The foundation that operates VelocityTX at 1305 E. Houston St. has goals for the East Side that transcend its footprint in the former Merchant’s Ice Complex.
In April, the nonprofit purchased the historic G.J. Sutton property and set its sights on establishing a 70-acre innovation district that spans at least 120 acres of the near East Side.
Rene Dominguez, president and chief operating officer of the Texas Research and Technology Foundation, said that plan is in full swing.
“Since inception, our strategy has always been to direct and redevelop the properties that we own … and then create momentum around us with like-minded developers that believe in the vision of the innovation district and its potential in terms of economic outcomes,” Dominguez said.
Gottbrath is one of those developers who has embraced the vision, he said.
By next fall, the 4-acre VelocityTX campus will be fully redeveloped and could be fully leased. Master planning for the Sutton property is underway.
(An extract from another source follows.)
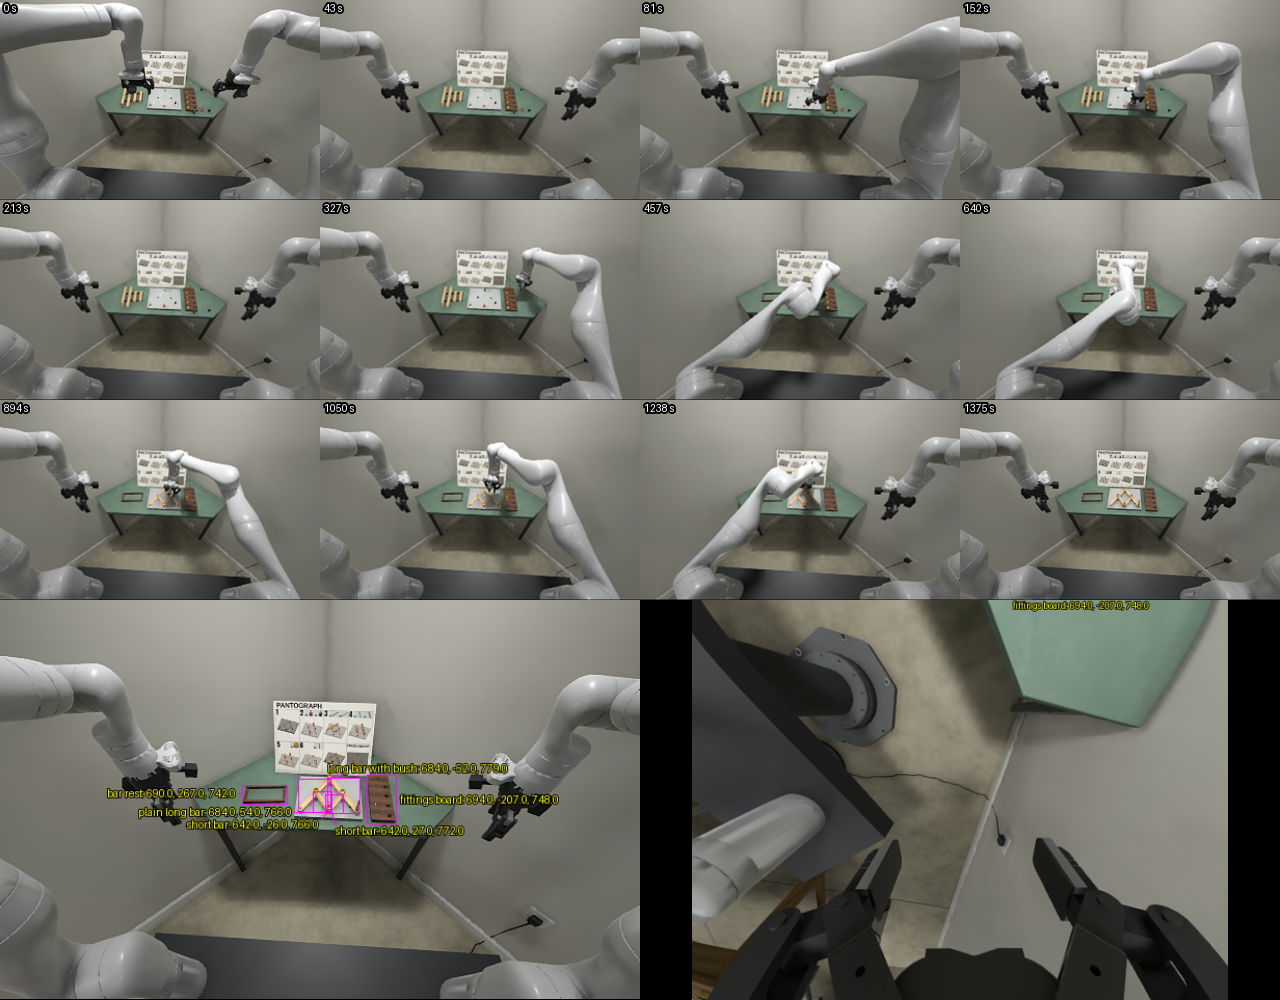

As for The Hugo, Gottbrath did not provide a timeline.
In the meantime, his company is in the final stages of renovating another Eastside property, the former Handy Andy headquarters and distribution center at 215 Coca Cola Place near the AT&T Center and Freeman Coliseum.
The Andy, as it’s now known, is being converted into industrial-style, live-work lofts with the residential units completed later this year. But Gottbrath also is working on turning a cavernous industrial space on the site into a small grocery store as a much-needed amenity for the community.